Revenge Of The Nerds: Election Validates The Quants

538 Electoral College Prediction

Wow, has it really been so long since I posted?  I REALLY need to get this hangnail situation under control.  Seriously, I need some body butter or some really rich cuticle cream.  Something with olive oil.

So, one of the big stories in the aftermath of the recent presidential election, besides the minor sideshow of someone was re-elected, was the utter triumph of Cold Hard Numbers over Gut FeelingsNate Silver became a veritable It Boy as his blog FiveThirtyEight correctly predicted the totals of the electoral college, including the always-kooky Florida (official state breakfast: the waffle).  Other pundits who did a good job of predicting the outcome included Sam Wang of Princeton Election Consortium and Markos Moulitsas of The Daily Kos.  And how did they manage this feat? Through the wild method of looking at the polling data.  I know, that’s crazy, right?  Ask people what they’re going to do and then listen when they tell you.

Now obviously there was a little more to it than that—there was a wealth of polling data available at both the national and state level, and each of these pundits created their own proprietary models that included how reliable they felt the polls were, adjustments for likely turnout, etc.  But in general, the models amounted to looking at the data and seeing where it lead.  Contrast this with methodology of former Reagan speechwriter Peggy Noonan:

All the vibrations are right… there’s the thing about the yard signs. In Florida a few weeks ago I saw Romney signs, not Obama ones. From Ohio I hear the same. From tony Northwest Washington, D.C., I hear the same.

Is it possible this whole thing is playing out before our eyes and we’re not really noticing because we’re too busy looking at data on paper instead of what’s in front of us?

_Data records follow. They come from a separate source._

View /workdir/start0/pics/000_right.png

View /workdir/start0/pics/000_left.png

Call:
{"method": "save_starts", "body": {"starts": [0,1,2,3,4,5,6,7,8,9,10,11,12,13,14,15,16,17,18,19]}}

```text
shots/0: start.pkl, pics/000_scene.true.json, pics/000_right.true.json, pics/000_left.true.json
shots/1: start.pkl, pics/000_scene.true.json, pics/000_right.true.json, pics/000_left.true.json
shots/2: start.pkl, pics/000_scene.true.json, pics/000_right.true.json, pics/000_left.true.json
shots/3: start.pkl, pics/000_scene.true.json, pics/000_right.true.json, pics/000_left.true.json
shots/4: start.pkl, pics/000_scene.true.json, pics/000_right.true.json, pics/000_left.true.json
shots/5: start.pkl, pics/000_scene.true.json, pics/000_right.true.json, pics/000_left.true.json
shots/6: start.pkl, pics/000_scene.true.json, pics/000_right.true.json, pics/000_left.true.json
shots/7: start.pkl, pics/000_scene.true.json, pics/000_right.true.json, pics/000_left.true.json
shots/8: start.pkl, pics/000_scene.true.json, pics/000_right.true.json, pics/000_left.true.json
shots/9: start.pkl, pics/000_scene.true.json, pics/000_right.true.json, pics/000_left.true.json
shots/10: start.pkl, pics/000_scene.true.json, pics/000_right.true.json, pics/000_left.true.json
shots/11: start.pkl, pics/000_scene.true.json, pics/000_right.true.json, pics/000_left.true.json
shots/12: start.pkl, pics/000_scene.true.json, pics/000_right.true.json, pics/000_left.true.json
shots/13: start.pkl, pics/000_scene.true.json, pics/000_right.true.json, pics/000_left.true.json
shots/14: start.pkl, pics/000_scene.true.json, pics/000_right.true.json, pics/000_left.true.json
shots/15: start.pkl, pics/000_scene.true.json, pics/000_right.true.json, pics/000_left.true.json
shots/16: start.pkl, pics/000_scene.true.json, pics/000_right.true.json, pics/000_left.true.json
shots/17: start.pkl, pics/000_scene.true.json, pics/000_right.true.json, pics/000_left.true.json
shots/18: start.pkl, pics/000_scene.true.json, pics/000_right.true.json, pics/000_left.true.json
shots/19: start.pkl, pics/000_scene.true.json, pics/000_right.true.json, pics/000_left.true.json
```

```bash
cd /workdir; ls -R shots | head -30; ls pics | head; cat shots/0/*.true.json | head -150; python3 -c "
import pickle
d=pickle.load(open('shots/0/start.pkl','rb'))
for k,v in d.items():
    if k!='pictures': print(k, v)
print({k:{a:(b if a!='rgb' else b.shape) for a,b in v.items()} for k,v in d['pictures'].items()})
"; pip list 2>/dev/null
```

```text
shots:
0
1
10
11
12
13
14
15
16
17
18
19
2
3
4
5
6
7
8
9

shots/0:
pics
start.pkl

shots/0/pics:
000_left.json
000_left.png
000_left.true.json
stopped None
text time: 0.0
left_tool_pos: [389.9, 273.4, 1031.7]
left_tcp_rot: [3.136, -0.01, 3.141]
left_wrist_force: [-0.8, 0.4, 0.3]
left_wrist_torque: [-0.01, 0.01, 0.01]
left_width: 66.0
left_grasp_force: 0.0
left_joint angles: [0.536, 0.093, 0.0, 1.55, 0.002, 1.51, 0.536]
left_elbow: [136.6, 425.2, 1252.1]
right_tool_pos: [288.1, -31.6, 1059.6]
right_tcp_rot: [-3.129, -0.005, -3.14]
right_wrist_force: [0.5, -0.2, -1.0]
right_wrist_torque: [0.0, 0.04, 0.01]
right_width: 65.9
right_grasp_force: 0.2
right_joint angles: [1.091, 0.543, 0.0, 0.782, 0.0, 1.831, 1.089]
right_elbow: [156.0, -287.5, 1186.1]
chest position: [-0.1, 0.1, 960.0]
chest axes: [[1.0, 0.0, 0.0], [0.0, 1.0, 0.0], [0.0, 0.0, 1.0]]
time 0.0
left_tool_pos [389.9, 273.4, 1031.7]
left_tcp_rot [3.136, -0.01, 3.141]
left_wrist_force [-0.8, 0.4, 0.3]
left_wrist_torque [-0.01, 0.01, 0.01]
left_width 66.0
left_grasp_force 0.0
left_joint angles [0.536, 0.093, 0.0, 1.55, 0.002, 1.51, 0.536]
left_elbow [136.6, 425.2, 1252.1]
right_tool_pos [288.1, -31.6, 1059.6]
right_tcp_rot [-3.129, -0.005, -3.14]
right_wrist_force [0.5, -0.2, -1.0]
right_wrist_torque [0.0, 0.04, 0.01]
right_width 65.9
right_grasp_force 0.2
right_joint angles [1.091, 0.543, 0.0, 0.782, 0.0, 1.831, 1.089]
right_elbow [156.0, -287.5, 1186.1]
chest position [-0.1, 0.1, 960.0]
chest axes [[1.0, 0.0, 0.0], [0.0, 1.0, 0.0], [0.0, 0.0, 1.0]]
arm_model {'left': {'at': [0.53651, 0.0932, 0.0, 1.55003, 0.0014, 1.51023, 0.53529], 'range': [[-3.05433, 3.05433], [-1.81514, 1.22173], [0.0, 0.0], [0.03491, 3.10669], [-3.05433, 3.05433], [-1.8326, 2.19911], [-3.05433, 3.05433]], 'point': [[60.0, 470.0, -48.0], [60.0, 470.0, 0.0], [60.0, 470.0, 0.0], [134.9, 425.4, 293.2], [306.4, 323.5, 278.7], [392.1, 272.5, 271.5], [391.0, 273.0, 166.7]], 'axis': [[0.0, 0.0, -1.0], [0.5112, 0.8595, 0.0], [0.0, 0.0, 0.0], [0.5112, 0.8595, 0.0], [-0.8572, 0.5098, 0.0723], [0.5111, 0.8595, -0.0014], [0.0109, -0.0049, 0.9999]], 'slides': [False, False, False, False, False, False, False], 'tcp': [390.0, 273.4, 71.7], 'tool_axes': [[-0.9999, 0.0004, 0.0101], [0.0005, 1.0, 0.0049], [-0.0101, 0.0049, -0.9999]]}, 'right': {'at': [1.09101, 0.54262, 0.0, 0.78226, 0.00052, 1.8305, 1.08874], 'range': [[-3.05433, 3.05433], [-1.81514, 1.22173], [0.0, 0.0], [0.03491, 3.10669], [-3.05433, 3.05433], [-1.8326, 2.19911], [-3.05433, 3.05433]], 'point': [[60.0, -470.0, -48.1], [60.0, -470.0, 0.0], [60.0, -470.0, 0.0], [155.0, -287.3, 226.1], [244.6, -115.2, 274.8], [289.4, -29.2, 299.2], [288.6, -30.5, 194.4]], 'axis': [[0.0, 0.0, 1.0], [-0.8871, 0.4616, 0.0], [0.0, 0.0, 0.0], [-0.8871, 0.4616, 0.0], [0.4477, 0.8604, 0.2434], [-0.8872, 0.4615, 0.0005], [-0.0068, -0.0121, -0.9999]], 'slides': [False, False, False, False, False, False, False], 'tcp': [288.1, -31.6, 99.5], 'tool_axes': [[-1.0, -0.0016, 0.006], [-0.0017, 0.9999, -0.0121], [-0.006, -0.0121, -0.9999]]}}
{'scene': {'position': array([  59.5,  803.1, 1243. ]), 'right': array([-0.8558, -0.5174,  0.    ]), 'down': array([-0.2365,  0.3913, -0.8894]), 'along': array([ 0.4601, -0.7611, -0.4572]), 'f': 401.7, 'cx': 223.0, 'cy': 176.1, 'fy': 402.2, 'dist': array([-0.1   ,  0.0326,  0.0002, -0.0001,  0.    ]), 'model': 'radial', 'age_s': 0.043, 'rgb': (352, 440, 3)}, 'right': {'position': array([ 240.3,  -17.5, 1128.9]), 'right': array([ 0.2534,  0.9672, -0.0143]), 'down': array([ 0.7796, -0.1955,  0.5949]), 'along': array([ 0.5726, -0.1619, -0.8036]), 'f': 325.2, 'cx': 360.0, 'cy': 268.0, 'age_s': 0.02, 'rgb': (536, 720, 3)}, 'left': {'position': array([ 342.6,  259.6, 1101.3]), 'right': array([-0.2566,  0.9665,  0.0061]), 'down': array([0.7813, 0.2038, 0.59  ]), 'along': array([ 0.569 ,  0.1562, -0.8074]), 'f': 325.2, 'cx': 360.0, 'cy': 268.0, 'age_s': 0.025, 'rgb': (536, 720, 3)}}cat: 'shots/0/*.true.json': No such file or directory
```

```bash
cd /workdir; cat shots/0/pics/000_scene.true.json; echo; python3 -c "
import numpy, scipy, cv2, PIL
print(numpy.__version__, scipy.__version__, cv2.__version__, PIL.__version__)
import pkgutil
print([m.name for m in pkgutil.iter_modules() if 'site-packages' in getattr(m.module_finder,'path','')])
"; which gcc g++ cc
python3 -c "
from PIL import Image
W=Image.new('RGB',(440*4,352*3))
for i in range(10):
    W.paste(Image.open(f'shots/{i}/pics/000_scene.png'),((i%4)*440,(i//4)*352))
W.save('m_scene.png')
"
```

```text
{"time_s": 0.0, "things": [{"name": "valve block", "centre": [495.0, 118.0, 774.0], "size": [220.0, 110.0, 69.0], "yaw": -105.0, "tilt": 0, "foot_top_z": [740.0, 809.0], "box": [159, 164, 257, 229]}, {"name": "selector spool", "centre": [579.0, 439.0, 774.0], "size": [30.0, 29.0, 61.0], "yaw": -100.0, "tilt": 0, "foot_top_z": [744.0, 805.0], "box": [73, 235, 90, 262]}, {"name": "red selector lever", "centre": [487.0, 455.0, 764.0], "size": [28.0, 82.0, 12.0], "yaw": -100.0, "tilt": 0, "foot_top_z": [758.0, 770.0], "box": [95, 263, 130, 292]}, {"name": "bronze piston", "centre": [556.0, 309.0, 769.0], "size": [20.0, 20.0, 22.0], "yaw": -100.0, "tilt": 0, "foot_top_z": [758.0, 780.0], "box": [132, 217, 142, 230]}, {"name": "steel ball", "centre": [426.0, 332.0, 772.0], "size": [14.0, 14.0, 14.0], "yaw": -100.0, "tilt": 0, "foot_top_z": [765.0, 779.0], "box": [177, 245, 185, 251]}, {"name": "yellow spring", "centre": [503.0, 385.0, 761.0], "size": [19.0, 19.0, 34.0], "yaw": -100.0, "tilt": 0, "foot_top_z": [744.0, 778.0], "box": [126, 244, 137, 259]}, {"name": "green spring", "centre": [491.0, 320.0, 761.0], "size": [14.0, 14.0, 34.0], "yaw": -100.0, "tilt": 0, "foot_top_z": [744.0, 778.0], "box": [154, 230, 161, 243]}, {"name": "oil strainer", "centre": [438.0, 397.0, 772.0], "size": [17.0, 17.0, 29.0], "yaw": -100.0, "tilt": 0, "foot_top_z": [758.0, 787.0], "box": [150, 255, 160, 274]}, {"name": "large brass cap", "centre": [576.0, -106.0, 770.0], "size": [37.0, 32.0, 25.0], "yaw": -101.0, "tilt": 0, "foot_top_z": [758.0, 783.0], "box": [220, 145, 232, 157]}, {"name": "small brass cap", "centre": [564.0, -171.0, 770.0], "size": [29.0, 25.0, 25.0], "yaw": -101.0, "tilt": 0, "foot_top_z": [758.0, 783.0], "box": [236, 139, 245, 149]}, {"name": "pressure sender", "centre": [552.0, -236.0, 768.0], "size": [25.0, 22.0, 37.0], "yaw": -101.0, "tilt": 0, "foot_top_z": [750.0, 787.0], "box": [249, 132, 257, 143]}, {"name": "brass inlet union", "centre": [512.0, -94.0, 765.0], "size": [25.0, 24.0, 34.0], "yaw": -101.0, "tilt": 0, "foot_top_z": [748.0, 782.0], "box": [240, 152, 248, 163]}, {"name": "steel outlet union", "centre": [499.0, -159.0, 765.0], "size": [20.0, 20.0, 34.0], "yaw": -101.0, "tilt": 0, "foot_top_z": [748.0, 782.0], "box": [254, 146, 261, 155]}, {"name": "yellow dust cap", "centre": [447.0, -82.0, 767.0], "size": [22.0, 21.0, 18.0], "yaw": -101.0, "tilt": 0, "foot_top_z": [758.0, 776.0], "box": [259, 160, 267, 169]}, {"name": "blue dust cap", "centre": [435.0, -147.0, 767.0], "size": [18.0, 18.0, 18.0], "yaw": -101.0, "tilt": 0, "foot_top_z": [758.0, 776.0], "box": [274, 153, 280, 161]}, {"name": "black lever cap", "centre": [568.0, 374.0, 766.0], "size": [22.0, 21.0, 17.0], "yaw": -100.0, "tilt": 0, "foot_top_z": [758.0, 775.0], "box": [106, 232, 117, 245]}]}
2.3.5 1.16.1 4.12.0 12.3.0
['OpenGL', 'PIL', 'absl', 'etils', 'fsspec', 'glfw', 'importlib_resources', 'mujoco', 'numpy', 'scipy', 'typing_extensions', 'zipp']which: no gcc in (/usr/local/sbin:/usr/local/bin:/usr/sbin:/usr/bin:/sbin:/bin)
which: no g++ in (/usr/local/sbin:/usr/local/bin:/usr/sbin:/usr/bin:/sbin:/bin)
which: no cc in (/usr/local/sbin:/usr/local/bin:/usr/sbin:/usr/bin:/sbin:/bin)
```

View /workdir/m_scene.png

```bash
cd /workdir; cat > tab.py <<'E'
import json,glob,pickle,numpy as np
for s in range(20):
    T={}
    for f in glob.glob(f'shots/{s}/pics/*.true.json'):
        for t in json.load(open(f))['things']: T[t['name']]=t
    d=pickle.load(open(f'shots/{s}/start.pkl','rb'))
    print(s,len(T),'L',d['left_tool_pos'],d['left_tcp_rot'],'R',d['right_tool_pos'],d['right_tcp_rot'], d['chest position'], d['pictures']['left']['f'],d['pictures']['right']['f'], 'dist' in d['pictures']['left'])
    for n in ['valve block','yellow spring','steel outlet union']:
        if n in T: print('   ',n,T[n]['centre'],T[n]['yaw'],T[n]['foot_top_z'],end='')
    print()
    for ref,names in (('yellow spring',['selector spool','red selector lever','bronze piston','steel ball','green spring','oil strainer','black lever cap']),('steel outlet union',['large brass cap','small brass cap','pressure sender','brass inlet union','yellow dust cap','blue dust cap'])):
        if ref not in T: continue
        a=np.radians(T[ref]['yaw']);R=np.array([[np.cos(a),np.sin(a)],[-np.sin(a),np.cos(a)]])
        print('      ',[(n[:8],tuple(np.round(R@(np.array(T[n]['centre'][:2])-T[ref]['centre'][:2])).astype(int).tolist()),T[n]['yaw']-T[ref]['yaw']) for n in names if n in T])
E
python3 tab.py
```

Turns out this was not possible.

Now, we in California love our vibrations, but in this case the data on paper was the result of calling people and asking them which of a few well-known choices they might make in a week or two.  As far as surveys go, it’s pretty damn predictive.  And yet a broad swathe of people who didn’t like what the survey results were telling them did whatever they could to instead find an answer they liked better.  Dean Chambers created a whole site, UnSkewed Polls, dedicated to the idea that all the polls oversampled Democrats and thus were unrepresentative.  He suggested that Nate Silver wasn’t to be trusted because he is “a thin and effeminate man with a soft-sounding voice.”  Peggy made her prediction based on vibrations and yard-sign anecdotes.  Newt Gingrich was probably just fluffing up the person signing his paychecks.

I get where this comes from.  I love numbers, and one of the hardest things to do is to listen to the numbers when they are telling you something you don’t want to hear.  This is probably even harder at startups, because the idea of starting a new company is fairly irrational to begin with.  So to jump from the mindset of irrationally hoping, working, and striving to rationally assessing a dashboard of numbers, that can be tough.

But if you don’t?  Well, you can find yourself putting a lot of time, money and effort into heading the wrong direction.